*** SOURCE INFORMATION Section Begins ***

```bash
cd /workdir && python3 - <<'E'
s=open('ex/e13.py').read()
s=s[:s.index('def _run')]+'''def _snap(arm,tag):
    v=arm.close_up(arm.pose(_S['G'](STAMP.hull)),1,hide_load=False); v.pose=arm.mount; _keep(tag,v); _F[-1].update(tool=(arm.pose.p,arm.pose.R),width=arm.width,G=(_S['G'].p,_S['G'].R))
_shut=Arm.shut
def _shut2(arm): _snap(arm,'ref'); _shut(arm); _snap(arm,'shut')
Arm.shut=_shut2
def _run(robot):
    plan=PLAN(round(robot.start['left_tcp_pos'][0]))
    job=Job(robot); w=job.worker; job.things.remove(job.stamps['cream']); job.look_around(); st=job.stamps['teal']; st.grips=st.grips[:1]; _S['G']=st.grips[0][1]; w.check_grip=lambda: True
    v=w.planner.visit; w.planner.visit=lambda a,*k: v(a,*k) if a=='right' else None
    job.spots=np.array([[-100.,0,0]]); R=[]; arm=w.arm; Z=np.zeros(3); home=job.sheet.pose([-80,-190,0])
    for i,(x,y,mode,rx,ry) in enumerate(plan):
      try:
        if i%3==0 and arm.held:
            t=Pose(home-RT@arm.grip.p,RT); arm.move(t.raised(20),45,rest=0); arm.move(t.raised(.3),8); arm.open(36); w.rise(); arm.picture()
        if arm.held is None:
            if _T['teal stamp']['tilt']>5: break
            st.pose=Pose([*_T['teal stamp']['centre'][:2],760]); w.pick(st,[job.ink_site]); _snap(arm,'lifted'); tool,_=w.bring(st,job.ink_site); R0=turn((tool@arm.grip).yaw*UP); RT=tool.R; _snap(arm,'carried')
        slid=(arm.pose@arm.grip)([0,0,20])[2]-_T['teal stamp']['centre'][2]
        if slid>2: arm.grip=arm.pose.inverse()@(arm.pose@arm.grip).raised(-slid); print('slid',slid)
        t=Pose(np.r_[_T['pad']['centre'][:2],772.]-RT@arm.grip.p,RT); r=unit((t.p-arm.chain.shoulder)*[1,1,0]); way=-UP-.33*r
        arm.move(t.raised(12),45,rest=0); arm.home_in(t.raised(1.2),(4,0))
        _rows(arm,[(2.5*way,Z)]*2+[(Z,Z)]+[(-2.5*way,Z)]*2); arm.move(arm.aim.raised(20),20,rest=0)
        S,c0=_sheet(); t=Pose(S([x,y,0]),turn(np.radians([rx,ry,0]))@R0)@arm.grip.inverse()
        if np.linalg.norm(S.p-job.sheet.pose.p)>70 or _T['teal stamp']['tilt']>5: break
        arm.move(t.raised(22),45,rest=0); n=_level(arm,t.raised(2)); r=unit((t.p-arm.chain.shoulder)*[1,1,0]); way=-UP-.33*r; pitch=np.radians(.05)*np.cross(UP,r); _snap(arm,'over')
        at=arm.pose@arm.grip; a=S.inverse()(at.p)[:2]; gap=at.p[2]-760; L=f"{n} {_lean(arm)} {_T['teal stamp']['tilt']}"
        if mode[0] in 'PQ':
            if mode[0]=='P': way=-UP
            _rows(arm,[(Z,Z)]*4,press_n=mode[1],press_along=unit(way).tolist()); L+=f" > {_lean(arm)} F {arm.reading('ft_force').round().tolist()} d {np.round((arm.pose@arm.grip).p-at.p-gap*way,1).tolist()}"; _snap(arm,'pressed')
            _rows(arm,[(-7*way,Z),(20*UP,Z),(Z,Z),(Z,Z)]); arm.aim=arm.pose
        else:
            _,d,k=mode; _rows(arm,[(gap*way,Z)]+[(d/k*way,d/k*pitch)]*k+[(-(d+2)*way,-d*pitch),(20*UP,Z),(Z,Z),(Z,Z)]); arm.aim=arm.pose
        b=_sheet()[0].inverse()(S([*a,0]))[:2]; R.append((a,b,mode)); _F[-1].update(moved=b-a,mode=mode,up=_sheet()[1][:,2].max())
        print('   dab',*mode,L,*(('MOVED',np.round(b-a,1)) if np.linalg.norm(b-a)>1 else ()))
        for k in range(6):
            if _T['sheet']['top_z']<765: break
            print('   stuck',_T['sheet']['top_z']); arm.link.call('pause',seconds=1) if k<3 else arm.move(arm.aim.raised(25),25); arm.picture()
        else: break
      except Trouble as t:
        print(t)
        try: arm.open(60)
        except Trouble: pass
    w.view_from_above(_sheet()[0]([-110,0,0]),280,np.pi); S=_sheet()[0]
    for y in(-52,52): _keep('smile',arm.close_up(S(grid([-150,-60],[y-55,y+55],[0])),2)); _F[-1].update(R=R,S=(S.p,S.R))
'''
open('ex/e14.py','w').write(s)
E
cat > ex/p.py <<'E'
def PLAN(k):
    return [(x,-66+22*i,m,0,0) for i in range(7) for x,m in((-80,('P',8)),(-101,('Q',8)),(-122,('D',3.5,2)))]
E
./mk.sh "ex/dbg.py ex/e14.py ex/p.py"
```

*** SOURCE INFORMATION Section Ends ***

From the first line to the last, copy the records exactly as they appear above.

```bash
cd /workdir && python3 - <<'E'
s=open('ex/e13.py').read()
s=s[:s.index('def _run')]+'''def _snap(arm,tag):
    v=arm.close_up(arm.pose(_S['G'](STAMP.hull)),1,hide_load=False); v.pose=arm.mount; _keep(tag,v); _F[-1].update(tool=(arm.pose.p,arm.pose.R),width=arm.width,G=(_S['G'].p,_S['G'].R))
_shut=Arm.shut
def _shut2(arm): _snap(arm,'ref'); _shut(arm); _snap(arm,'shut')
Arm.shut=_shut2
def _run(robot):
    plan=PLAN(round(robot.start['left_tcp_pos'][0]))
    job=Job(robot); w=job.worker; job.things.remove(job.stamps['cream']); job.look_around(); st=job.stamps['teal']; st.grips=st.grips[:1]; _S['G']=st.grips[0][1]; w.check_grip=lambda: True
    v=w.planner.visit; w.planner.visit=lambda a,*k: v(a,*k) if a=='right' else None
    job.spots=np.array([[-100.,0,0]]); R=[]; arm=w.arm; Z=np.zeros(3); home=job.sheet.pose([-80,-190,0])
    for i,(x,y,mode,rx,ry) in enumerate(plan):
      try:
        if i%3==0 and arm.held:
            t=Pose(home-RT@arm.grip.p,RT); arm.move(t.raised(20),45,rest=0); arm.move(t.raised(.3),8); arm.open(36); w.rise(); arm.picture()
        if arm.held is None:
            if _T['teal stamp']['tilt']>5: break
            st.pose=Pose([*_T['teal stamp']['centre'][:2],760]); w.pick(st,[job.ink_site]); _snap(arm,'lifted'); tool,_=w.bring(st,job.ink_site); R0=turn((tool@arm.grip).yaw*UP); RT=tool.R; _snap(arm,'carried')
        slid=(arm.pose@arm.grip)([0,0,20])[2]-_T['teal stamp']['centre'][2]
        if slid>2: arm.grip=arm.pose.inverse()@(arm.pose@arm.grip).raised(-slid); print('slid',slid)
        t=Pose(np.r_[_T['pad']['centre'][:2],772.]-RT@arm.grip.p,RT); r=unit((t.p-arm.chain.shoulder)*[1,1,0]); way=-UP-.33*r
        arm.move(t.raised(12),45,rest=0); arm.home_in(t.raised(1.2),(4,0))
        _rows(arm,[(2.5*way,Z)]*2+[(Z,Z)]+[(-2.5*way,Z)]*2); arm.move(arm.aim.raised(20),20,rest=0)
        S,c0=_sheet(); t=Pose(S([x,y,0]),turn(np.radians([rx,ry,0]))@R0)@arm.grip.inverse()
        if np.linalg.norm(S.p-job.sheet.pose.p)>70 or _T['teal stamp']['tilt']>5: break
        arm.move(t.raised(22),45,rest=0); n=_level(arm,t.raised(2)); r=unit((t.p-arm.chain.shoulder)*[1,1,0]); way=-UP-.33*r; pitch=np.radians(.05)*np.cross(UP,r); _snap(arm,'over')
        at=arm.pose@arm.grip; a=S.inverse()(at.p)[:2]; gap=at.p[2]-760; L=f"{n} {_lean(arm)} {_T['teal stamp']['tilt']}"
        if mode[0] in 'PQ':
            if mode[0]=='P': way=-UP
            _rows(arm,[(Z,Z)]*4,press_n=mode[1],press_along=unit(way).tolist()); L+=f" > {_lean(arm)} F {arm.reading('ft_force').round().tolist()} d {np.round((arm.pose@arm.grip).p-at.p-gap*way,1).tolist()}"; _snap(arm,'pressed')
            _rows(arm,[(-7*way,Z),(20*UP,Z),(Z,Z),(Z,Z)]); arm.aim=arm.pose
        else:
            _,d,k=mode; _rows(arm,[(gap*way,Z)]+[(d/k*way,d/k*pitch)]*k+[(-(d+2)*way,-d*pitch),(20*UP,Z),(Z,Z),(Z,Z)]); arm.aim=arm.pose
        b=_sheet()[0].inverse()(S([*a,0]))[:2]; R.append((a,b,mode)); _F[-1].update(moved=b-a,mode=mode,up=_sheet()[1][:,2].max())
        print('   dab',*mode,L,*(('MOVED',np.round(b-a,1)) if np.linalg.norm(b-a)>1 else ()))
        for k in range(6):
            if _T['sheet']['top_z']<765: break
            print('   stuck',_T['sheet']['top_z']); arm.link.call('pause',seconds=1) if k<3 else arm.move(arm.aim.raised(25),25); arm.picture()
        else: break
      except Trouble as t:
        print(t)
        try: arm.open(60)
        except Trouble: pass
    w.view_from_above(_sheet()[0]([-110,0,0]),280,np.pi); S=_sheet()[0]
    for y in(-52,52): _keep('smile',arm.close_up(S(grid([-150,-60],[y-55,y+55],[0])),2)); _F[-1].update(R=R,S=(S.p,S.R))
'''
open('ex/e14.py','w').write(s)
E
cat > ex/p.py <<'E'
def PLAN(k):
    return [(x,-66+22*i,m,0,0) for i in range(7) for x,m in((-80,('P',8)),(-101,('Q',8)),(-122,('D',3.5,2)))]
E
./mk.sh "ex/dbg.py ex/e14.py ex/p.py"
```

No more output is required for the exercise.